Owner Of 1957 Fairlane 500 Wants To Know If 1957 Ford F-250 Is Worth Adding To Collection

6/29/2024
Greg Zyla
A Reader Writes: Hello Greg. I have a 1957 Ford Fairlane 500 that I bought in 2017 for $14,000. The original 312 cubic inch V8 was old and tired with 275,000 miles on it. So, I replaced it with a 292 cubic inch V8 from a 1956 Ford F-250 pickup that had just 75,000 miles on it.
 
I live in Hawaii, and on Maui we have a lot of 1957 Chevrolets around. But to see a 1957 Ford is a rare site. They just aren’t as popular as the 1957 Chevrolets.
 
The 1957 Ford was the first year with its new creased body panels that may have contributed to early rust out problems on Ford and Mercury models. Even the 1958 Ford is a rare site on my Maui island but we do have two 1958 Chevrolets including a 2-door Biscayne and a Yeoman 2-door wagon nearby. As for Chrysler cars from 1957 and 1958, they are also very rare.
 
 
Is my 1957 Ford a decent project and investment? The body and interior are both in good shape. Thank you, Glenn J. Molina, Kahului, HI.
 
The Author Responds: Glenn thanks for your letter on the scarcity of 1957 and 1958 Fords in Hawaii. As for your question, your project in my opinion is indeed a good one as your Ford sure sounds to be in great shape. I do have a recommendation, too, but first a bit on the hobby and your 1957 Fairlane 500.
 
Most enthusiasts today get involved in the collector car hobby for one of two reasons: love of the car and/or for the investment opportunities. Granted, there are those who buy collector cars for both reasons, but I find from the many letters I’ve received that love of the car many times trumps the investment hopes and concerns.

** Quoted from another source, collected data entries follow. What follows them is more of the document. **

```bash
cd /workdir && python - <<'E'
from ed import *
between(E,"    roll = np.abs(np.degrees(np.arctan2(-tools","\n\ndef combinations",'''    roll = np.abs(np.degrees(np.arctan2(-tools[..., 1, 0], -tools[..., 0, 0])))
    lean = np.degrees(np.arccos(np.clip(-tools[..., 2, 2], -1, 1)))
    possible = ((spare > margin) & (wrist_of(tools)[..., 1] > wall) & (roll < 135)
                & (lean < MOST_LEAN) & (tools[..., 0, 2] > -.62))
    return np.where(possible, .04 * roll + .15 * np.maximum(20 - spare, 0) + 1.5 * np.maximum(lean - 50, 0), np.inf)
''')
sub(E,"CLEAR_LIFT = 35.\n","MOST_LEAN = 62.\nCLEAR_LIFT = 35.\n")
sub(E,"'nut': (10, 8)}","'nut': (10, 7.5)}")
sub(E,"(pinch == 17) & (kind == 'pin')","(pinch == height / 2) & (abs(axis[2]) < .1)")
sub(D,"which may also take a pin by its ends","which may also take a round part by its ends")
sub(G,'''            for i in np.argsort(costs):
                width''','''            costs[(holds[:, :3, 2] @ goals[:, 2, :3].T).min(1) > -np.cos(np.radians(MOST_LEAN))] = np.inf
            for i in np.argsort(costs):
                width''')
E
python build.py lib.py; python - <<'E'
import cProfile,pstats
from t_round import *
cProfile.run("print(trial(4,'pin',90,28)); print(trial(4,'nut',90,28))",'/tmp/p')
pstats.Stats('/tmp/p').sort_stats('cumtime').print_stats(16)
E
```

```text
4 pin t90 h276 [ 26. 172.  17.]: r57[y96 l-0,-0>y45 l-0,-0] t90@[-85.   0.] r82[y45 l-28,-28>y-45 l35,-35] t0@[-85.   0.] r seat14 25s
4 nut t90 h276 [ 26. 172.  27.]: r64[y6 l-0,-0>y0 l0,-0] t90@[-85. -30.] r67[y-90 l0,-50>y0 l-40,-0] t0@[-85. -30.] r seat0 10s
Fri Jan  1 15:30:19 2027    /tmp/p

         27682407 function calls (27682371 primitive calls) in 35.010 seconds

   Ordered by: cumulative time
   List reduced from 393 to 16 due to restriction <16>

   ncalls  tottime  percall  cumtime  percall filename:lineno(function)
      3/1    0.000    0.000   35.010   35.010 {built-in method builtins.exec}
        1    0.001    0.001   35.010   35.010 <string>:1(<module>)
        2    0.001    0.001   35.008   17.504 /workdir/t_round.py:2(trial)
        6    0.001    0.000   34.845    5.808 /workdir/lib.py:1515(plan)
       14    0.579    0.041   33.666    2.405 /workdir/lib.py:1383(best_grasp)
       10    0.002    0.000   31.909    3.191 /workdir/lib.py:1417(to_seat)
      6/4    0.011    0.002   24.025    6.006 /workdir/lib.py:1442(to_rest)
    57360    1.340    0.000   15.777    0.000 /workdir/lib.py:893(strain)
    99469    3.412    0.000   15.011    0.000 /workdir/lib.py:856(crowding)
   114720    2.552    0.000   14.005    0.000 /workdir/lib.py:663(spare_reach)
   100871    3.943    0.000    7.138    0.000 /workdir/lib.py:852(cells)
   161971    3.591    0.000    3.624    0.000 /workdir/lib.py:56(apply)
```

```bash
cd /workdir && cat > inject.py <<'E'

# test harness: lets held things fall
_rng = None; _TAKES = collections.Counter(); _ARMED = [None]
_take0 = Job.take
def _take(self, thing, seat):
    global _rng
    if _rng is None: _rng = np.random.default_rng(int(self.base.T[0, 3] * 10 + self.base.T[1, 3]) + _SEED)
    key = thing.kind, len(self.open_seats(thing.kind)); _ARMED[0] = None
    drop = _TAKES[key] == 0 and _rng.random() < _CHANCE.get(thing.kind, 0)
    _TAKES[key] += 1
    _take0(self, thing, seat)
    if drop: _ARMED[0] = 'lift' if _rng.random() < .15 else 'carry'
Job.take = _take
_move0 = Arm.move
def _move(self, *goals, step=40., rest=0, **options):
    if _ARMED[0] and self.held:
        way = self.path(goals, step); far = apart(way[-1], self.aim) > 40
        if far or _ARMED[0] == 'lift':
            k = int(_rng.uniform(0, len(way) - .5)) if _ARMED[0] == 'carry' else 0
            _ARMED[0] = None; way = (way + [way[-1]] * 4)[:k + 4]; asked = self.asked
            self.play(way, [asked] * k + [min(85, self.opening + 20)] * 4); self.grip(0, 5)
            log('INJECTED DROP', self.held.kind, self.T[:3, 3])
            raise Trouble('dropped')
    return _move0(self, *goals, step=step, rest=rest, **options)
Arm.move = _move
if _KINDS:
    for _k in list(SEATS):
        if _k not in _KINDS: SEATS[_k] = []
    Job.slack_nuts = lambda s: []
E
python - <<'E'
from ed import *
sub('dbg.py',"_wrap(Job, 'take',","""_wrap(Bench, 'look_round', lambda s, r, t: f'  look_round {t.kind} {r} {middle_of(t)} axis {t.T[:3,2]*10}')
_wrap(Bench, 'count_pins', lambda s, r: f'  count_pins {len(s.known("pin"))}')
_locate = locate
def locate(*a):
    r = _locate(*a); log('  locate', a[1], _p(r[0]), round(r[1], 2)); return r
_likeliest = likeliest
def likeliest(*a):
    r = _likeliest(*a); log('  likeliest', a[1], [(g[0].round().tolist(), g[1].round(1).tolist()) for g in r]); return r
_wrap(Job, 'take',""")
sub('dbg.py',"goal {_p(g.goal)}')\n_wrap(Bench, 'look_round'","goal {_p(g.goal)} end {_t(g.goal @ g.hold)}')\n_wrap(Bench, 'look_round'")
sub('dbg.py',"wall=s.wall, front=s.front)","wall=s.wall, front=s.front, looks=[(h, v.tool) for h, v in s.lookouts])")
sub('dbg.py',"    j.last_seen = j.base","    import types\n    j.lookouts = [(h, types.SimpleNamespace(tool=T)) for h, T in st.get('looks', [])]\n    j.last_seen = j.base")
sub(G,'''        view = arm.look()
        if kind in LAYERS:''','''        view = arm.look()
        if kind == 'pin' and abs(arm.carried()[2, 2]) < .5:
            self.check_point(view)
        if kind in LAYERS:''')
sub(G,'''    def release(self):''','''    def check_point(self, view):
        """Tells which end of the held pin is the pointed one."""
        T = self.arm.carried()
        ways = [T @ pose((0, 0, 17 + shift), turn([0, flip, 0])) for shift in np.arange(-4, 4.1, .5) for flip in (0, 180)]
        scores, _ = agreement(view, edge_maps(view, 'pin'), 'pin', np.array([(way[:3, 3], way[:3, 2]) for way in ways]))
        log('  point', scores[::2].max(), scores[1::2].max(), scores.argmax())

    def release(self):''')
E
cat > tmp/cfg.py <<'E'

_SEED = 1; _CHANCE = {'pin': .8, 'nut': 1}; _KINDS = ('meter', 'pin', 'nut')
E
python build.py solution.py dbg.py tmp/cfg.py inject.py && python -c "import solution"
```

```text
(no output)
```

I’ve seen collectors spend way more on a car that might not be worth as much in the future mostly for love of the car and rekindling nostalgic memories that date back to an owner’s childhood.
 
Although it’s clear the 1957 Chevrolet is one of the all-time great collector cars, many don’t know that the 1957 Ford actually was more popular during that all-new model year. The 1957 Ford was the best selling car of the year, and outsold Chevy for the first time since 1935. Both featured new designs, but the Ford's chassis, unlike Chevy’s, found passengers sitting lower to the ground and below the side frame rails.
 
Although you mention how much you paid for your 1957, which seems to be a fair price for a 2-door Fairlane 500 with a 312, I will emphasize that if your car still had the original 312, be it the 240/245-horse four-barrel or the 270-horse dual four-barrel, your car would command more money today from an investment standpoint.
 
With current NADA values over $30,000 in top shape to $25,000 in good condition, the original 312 powered Fairlane 500s and Tudor Club coupes are unique as the 312 was noted in 1957 as a high performance engine. Noted for powering the Thunderbird, these 312 engines had valve covers that were Thunderbird specific yet included on the Fairlane 312 models.
 
Offered as an option in the Tudor models and standard in the Fairlane 500, your Fairlane with the 292 from 1956 is the only area I would address if investment value is a major concern. Thus, in my opinion, I would rebuild your 312 and drop in back in if you still have it.
 
Being that Ford never was much for number matching examples, if you don't have your original 312, you can hopefully find a 312 for a decent price. However, I say hopefully because even though most of the bolt-on parts are still out there today, it is the 312 factory block that will be difficult to find. Ford pulled the plug on the 312 Y-block when the manu-facturers pulled out of racing (supposedly) and is a theme I have written about before. As you found out, the 292s are plentiful, but the 312s are not.
 
When the 312 debuted in 1956, it was a 215-horse version until 1957, when an increase in compression raised the horsepower output to 240 or 245 (depending on transmission) and is listed as a D-code 312. The dual-quad is known as the rare E-code and with another rise in com-pression it put out 270-horses. Then there was the F-code, where a dealer installed option found the installation of a McCulloch/Paxton centrifugal supercharger that delivered the optimal of 300-horsepower. A friend and owner of the former Syl Worhacz Ford in Shamokin, PA, had an F-code 1957 Thunderbird supercharged 312 and it was displayed in the show-room many times back in the 1970s and 1980s.
 
Either rebuilt or not, and hoping you kept your old engine, the 312 will immediately improve the value of your Fairlane 500. Originally, the base price of your car was $2,439 back in 1957 and the current NADA price, with the 312, goes all the way up to $25,000 in good shape to more than $33,000 in excellent condition. If it is a supercharged 312 model, prices escalate to $50,000 in excellent shape and $38,000 in good shape.
 
I could go on and on about the 1957 Ford Fairlane 500 with the 312 engine, especially the race versions that put out even more horsepower, but I really should stop here. I’d love to hear back from you with a few photographs of your car.
 
Remember, you don’t have to put the 312 engine back in, but if you are concerned about future value, that would be my recommendation.
 
Thanks for your letter.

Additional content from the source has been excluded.